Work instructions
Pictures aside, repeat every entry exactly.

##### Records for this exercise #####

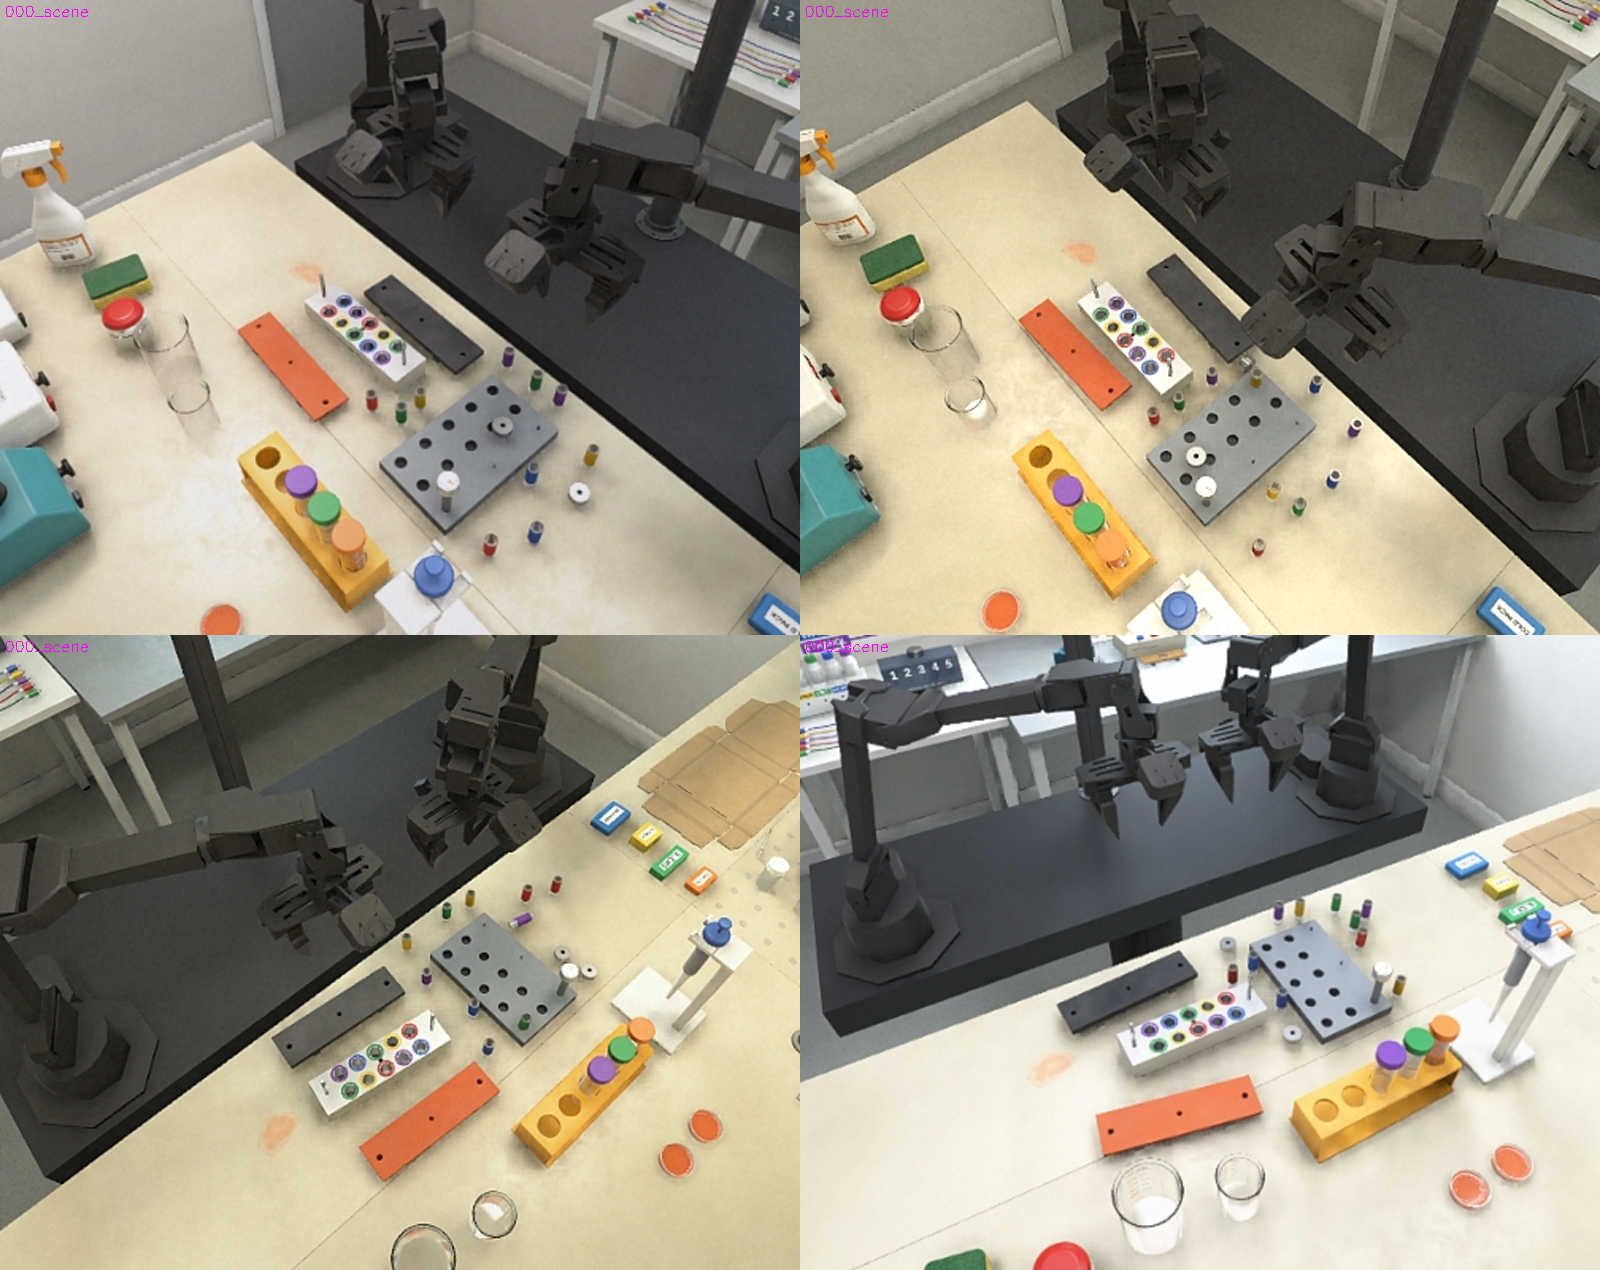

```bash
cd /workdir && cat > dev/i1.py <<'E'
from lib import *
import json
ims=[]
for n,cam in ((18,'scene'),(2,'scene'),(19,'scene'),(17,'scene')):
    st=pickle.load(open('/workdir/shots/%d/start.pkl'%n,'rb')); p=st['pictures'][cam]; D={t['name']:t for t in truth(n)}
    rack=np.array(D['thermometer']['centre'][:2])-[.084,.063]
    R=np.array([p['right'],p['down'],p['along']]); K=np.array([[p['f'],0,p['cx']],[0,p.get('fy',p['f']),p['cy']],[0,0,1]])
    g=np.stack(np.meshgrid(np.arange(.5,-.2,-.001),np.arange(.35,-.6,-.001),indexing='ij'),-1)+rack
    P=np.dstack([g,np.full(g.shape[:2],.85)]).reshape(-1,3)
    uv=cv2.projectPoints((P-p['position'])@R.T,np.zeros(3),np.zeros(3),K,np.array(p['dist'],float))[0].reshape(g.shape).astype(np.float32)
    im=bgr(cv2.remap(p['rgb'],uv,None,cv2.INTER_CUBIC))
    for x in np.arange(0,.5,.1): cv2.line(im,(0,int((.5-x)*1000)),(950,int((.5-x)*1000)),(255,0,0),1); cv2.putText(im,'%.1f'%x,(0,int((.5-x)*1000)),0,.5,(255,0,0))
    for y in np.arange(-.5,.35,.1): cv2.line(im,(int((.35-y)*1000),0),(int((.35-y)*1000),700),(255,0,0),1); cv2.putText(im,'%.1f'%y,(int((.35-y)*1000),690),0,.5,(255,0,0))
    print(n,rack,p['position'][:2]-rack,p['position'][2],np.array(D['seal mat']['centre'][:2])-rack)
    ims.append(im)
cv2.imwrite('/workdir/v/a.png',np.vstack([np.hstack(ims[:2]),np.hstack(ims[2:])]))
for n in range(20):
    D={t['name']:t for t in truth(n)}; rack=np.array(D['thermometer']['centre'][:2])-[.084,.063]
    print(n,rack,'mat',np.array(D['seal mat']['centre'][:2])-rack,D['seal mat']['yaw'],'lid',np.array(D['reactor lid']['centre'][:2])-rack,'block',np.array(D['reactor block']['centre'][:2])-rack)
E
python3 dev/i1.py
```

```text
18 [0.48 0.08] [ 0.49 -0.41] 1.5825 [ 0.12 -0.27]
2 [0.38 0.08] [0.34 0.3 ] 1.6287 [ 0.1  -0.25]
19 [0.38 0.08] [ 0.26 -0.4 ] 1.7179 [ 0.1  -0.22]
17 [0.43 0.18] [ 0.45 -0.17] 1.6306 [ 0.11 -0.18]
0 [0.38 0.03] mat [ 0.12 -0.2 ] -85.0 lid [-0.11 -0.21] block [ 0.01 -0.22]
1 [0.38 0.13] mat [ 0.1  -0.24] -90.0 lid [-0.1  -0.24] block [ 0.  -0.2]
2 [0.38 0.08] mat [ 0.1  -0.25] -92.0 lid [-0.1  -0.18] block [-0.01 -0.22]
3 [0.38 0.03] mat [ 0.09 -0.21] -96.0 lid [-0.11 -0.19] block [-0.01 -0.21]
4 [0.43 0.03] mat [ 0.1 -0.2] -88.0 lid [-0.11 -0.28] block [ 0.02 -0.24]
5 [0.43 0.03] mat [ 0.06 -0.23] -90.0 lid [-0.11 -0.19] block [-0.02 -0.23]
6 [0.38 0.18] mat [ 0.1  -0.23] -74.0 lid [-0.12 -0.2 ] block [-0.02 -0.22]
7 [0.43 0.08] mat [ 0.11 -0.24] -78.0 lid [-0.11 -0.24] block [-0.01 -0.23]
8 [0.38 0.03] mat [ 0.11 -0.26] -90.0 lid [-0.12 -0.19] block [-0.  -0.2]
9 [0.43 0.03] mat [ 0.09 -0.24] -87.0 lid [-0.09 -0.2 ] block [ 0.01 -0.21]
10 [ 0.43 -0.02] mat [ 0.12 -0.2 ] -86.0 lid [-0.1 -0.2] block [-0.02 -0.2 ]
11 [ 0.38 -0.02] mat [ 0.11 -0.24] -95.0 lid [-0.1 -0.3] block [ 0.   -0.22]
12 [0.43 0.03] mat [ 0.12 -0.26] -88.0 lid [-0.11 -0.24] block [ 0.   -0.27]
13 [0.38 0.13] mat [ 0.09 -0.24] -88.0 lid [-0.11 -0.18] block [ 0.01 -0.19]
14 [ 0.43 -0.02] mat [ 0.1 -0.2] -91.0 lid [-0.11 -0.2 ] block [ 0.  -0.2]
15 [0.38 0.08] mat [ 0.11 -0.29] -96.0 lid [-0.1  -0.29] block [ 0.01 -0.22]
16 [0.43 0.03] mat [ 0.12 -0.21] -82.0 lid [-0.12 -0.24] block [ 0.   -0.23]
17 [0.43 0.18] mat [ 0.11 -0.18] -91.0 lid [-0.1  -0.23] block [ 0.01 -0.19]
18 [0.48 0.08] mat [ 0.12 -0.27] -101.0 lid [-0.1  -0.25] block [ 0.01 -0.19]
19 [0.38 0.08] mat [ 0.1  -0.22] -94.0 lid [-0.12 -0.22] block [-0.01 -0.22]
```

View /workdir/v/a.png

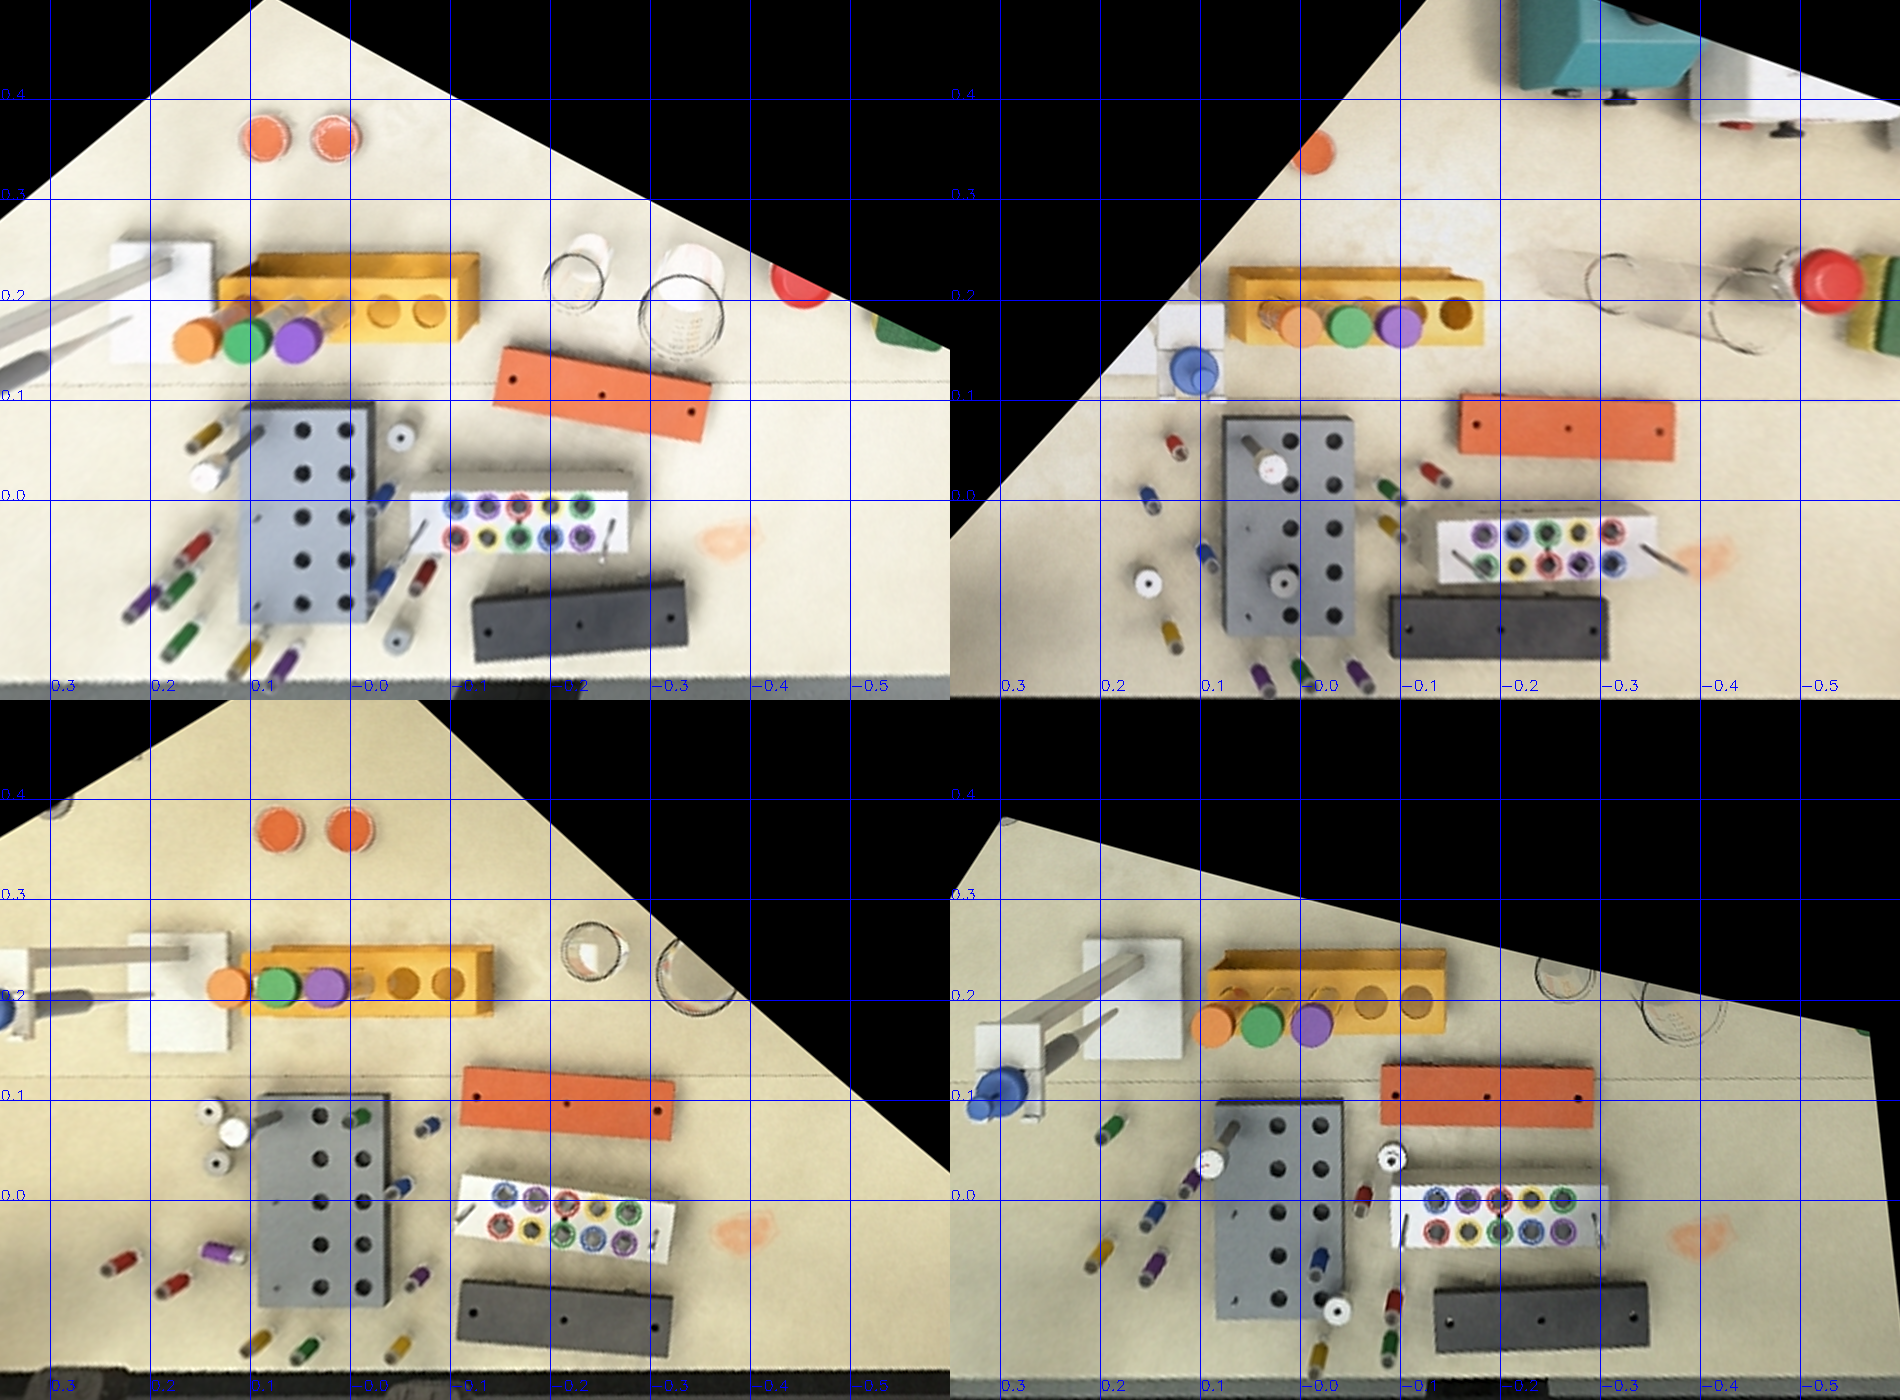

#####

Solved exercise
```bash
cd /workdir && cat > dev/i1.py <<'E'
from lib import *
import json
ims=[]
for n,cam in ((18,'scene'),(2,'scene'),(19,'scene'),(17,'scene')):
    st=pickle.load(open('/workdir/shots/%d/start.pkl'%n,'rb')); p=st['pictures'][cam]; D={t['name']:t for t in truth(n)}
    rack=np.array(D['thermometer']['centre'][:2])-[.084,.063]
    R=np.array([p['right'],p['down'],p['along']]); K=np.array([[p['f'],0,p['cx']],[0,p.get('fy',p['f']),p['cy']],[0,0,1]])
    g=np.stack(np.meshgrid(np.arange(.5,-.2,-.001),np.arange(.35,-.6,-.001),indexing='ij'),-1)+rack
    P=np.dstack([g,np.full(g.shape[:2],.85)]).reshape(-1,3)
    uv=cv2.projectPoints((P-p['position'])@R.T,np.zeros(3),np.zeros(3),K,np.array(p['dist'],float))[0].reshape(g.shape).astype(np.float32)
    im=bgr(cv2.remap(p['rgb'],uv,None,cv2.INTER_CUBIC))
    for x in np.arange(0,.5,.1): cv2.line(im,(0,int((.5-x)*1000)),(950,int((.5-x)*1000)),(255,0,0),1); cv2.putText(im,'%.1f'%x,(0,int((.5-x)*1000)),0,.5,(255,0,0))
    for y in np.arange(-.5,.35,.1): cv2.line(im,(int((.35-y)*1000),0),(int((.35-y)*1000),700),(255,0,0),1); cv2.putText(im,'%.1f'%y,(int((.35-y)*1000),690),0,.5,(255,0,0))
    print(n,rack,p['position'][:2]-rack,p['position'][2],np.array(D['seal mat']['centre'][:2])-rack)
    ims.append(im)
cv2.imwrite('/workdir/v/a.png',np.vstack([np.hstack(ims[:2]),np.hstack(ims[2:])]))
for n in range(20):
    D={t['name']:t for t in truth(n)}; rack=np.array(D['thermometer']['centre'][:2])-[.084,.063]
    print(n,rack,'mat',np.array(D['seal mat']['centre'][:2])-rack,D['seal mat']['yaw'],'lid',np.array(D['reactor lid']['centre'][:2])-rack,'block',np.array(D['reactor block']['centre'][:2])-rack)
E
python3 dev/i1.py
```

```text
18 [0.48 0.08] [ 0.49 -0.41] 1.5825 [ 0.12 -0.27]
2 [0.38 0.08] [0.34 0.3 ] 1.6287 [ 0.1  -0.25]
19 [0.38 0.08] [ 0.26 -0.4 ] 1.7179 [ 0.1  -0.22]
17 [0.43 0.18] [ 0.45 -0.17] 1.6306 [ 0.11 -0.18]
0 [0.38 0.03] mat [ 0.12 -0.2 ] -85.0 lid [-0.11 -0.21] block [ 0.01 -0.22]
1 [0.38 0.13] mat [ 0.1  -0.24] -90.0 lid [-0.1  -0.24] block [ 0.  -0.2]
2 [0.38 0.08] mat [ 0.1  -0.25] -92.0 lid [-0.1  -0.18] block [-0.01 -0.22]
3 [0.38 0.03] mat [ 0.09 -0.21] -96.0 lid [-0.11 -0.19] block [-0.01 -0.21]
4 [0.43 0.03] mat [ 0.1 -0.2] -88.0 lid [-0.11 -0.28] block [ 0.02 -0.24]
5 [0.43 0.03] mat [ 0.06 -0.23] -90.0 lid [-0.11 -0.19] block [-0.02 -0.23]
6 [0.38 0.18] mat [ 0.1  -0.23] -74.0 lid [-0.12 -0.2 ] block [-0.02 -0.22]
7 [0.43 0.08] mat [ 0.11 -0.24] -78.0 lid [-0.11 -0.24] block [-0.01 -0.23]
8 [0.38 0.03] mat [ 0.11 -0.26] -90.0 lid [-0.12 -0.19] block [-0.  -0.2]
9 [0.43 0.03] mat [ 0.09 -0.24] -87.0 lid [-0.09 -0.2 ] block [ 0.01 -0.21]
10 [ 0.43 -0.02] mat [ 0.12 -0.2 ] -86.0 lid [-0.1 -0.2] block [-0.02 -0.2 ]
11 [ 0.38 -0.02] mat [ 0.11 -0.24] -95.0 lid [-0.1 -0.3] block [ 0.   -0.22]
12 [0.43 0.03] mat [ 0.12 -0.26] -88.0 lid [-0.11 -0.24] block [ 0.   -0.27]
13 [0.38 0.13] mat [ 0.09 -0.24] -88.0 lid [-0.11 -0.18] block [ 0.01 -0.19]
14 [ 0.43 -0.02] mat [ 0.1 -0.2] -91.0 lid [-0.11 -0.2 ] block [ 0.  -0.2]
15 [0.38 0.08] mat [ 0.11 -0.29] -96.0 lid [-0.1  -0.29] block [ 0.01 -0.22]
16 [0.43 0.03] mat [ 0.12 -0.21] -82.0 lid [-0.12 -0.24] block [ 0.   -0.23]
17 [0.43 0.18] mat [ 0.11 -0.18] -91.0 lid [-0.1  -0.23] block [ 0.01 -0.19]
18 [0.48 0.08] mat [ 0.12 -0.27] -101.0 lid [-0.1  -0.25] block [ 0.01 -0.19]
19 [0.38 0.08] mat [ 0.1  -0.22] -94.0 lid [-0.12 -0.22] block [-0.01 -0.22]
```

View /workdir/v/a.png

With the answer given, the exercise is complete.